The 11-day movie extravaganza wraps up Saturday by awarding its top prize, the Golden Lion. But if the festival's lineup is anything to go by, the world's filmmakers are in a somber rather than celebratory mood.

Many of the 20 competing films were tales of suffering and strife.

There was Ethan Hawke's conscience-troubled drone pilot fighting the war on terror in Andrew Niccol's "Good Kill," and the starving Japanese soldiers driven to madness in Shinya Tsukamoto's "Nobi: Fires on the Plain."

War also drove stories of endurance in David Oelhoffen's "Far From Men," with Viggo Mortensen as a teacher dragged into Algeria's battle for independence; and Fatih Akin's "The Cut," which starred Tahar Rahim as an Armenian man searching for his daughters after the massacres by Ottoman Turks a century ago.

Festival director Alberto Barbera said the focus on war was no surprise: "We are living in dangerous times."

Economic uncertainty also flickered across the screen. An economically bruised America was the backdrop for Ramin Bahrani's Florida-set foreclosure tale "99 Homes" and Ami Canaan Mann's riding-the-rails romance "Jackie and Ryan." Tough times also plagued the characters in Iranian director Rakhshan Bani-Etemad's Tehran-set "Tales."
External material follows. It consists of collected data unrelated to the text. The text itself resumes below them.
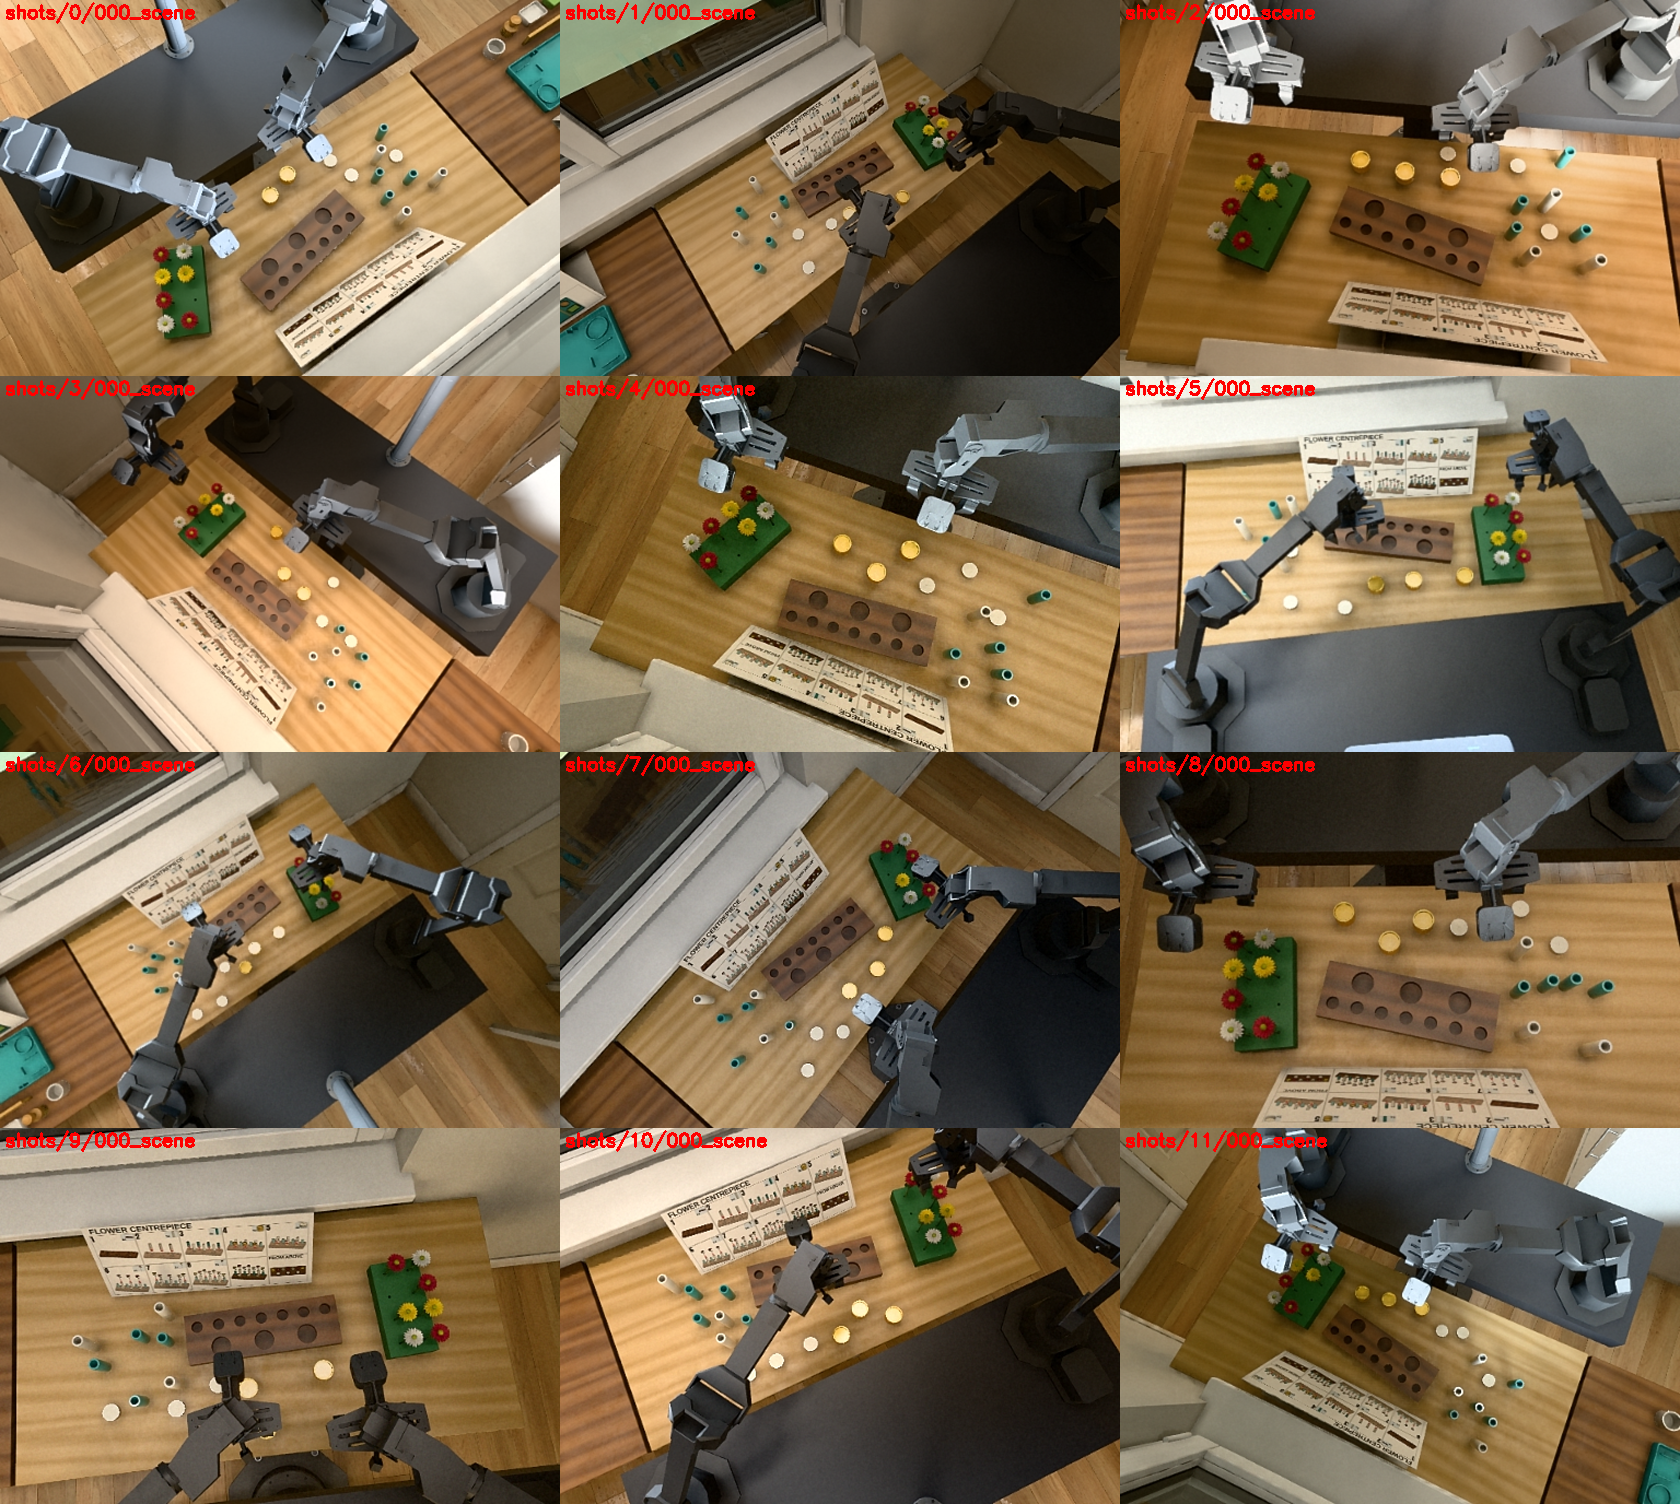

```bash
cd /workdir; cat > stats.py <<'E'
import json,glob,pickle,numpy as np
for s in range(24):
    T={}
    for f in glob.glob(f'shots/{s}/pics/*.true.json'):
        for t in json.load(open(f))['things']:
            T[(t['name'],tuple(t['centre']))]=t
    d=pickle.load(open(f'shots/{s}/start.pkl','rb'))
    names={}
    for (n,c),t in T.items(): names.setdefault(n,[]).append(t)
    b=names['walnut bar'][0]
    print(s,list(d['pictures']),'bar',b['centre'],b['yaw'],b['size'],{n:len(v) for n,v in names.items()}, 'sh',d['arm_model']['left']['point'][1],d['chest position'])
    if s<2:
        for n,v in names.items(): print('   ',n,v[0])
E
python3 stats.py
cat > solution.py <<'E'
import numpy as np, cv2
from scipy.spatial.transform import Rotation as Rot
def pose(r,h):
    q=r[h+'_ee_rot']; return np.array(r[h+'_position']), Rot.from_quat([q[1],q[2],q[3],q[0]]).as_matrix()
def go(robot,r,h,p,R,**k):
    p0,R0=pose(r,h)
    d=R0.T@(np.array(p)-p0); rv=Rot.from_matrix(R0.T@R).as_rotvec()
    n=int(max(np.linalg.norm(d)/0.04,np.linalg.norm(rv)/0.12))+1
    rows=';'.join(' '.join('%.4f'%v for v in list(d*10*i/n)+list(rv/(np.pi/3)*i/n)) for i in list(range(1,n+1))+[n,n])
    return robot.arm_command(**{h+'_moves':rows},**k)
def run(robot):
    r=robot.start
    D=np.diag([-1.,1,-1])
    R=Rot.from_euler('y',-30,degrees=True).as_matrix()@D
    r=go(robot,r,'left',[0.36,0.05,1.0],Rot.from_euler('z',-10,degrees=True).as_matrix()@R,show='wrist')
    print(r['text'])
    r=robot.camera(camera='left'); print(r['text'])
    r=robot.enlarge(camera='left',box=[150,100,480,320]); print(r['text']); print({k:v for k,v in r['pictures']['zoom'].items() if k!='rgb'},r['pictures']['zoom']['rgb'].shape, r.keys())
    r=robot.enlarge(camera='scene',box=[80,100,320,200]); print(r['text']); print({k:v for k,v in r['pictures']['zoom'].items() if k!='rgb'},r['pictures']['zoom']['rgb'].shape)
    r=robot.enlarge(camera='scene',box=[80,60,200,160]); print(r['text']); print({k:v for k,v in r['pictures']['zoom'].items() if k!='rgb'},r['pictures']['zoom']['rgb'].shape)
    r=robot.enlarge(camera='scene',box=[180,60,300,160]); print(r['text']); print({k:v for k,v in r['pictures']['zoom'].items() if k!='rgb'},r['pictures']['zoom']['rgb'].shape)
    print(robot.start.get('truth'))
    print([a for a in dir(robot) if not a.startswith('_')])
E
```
Two of the most talked-about performances were by actors playing men battered by life. Al Pacino was a small-town Texas locksmith trapped in the past in David Gordon Green's "Manglehorn." Michael Keaton used memories of his "Batman" years to brilliant effect as an aging actor trying to regain his creative spark in Alejandro Gonzalez Inarritu's "Birdman."

There were a few glimmers of hopeful humanity: the teenager meeting his estranged father and learning to love music in Alix Delaporte's "The Last Hammer Blow"; the bleak but humane absurdum of Swedish director Roy Andersson's "A Pigeon Sat on a Branch Reflecting on Existence." The world's oldest film festival, now in its 71st year, prides itself on chic Italian sophistication, with a romantic setting — apart from the mosquitoes — on Venice's lush Lido island. Emma Stone, Owen Wilson, Uma Thurman, James Franco, Charlotte Gainsbourg and Pacino — twice — were among the stars who walked the red carpet outside the Palazzo del Cinema.

But these are hard times for Venice and other film festivals, which are traditionally a way for movies to debut with a splash and build awards-season buzz. Competition for the big movies has grown fierce. Venice is up against rivals including Toronto and Telluride, both of which overlap it.

Barbera said he got "95 percent" of the films he wanted this year — but he lost out on a couple of big ones, including David Fincher's "Gone Girl," which will premiere at the New York Film Festival. The film industry is also in flux, with many movies struggling to get funding and distribution. Digital technology has transformed the way movies are made and viewed, shaking up the industry's traditional business model.

But actor John Leguizamo, in Venice with modern-dress Shakespeare adaptation "Cymbeline," said film festivals were still essential.

"I think they remind Hollywood, or tell Hollywood, what they should appreciate," he said. "Festivals are the guardians, the protectors of quality."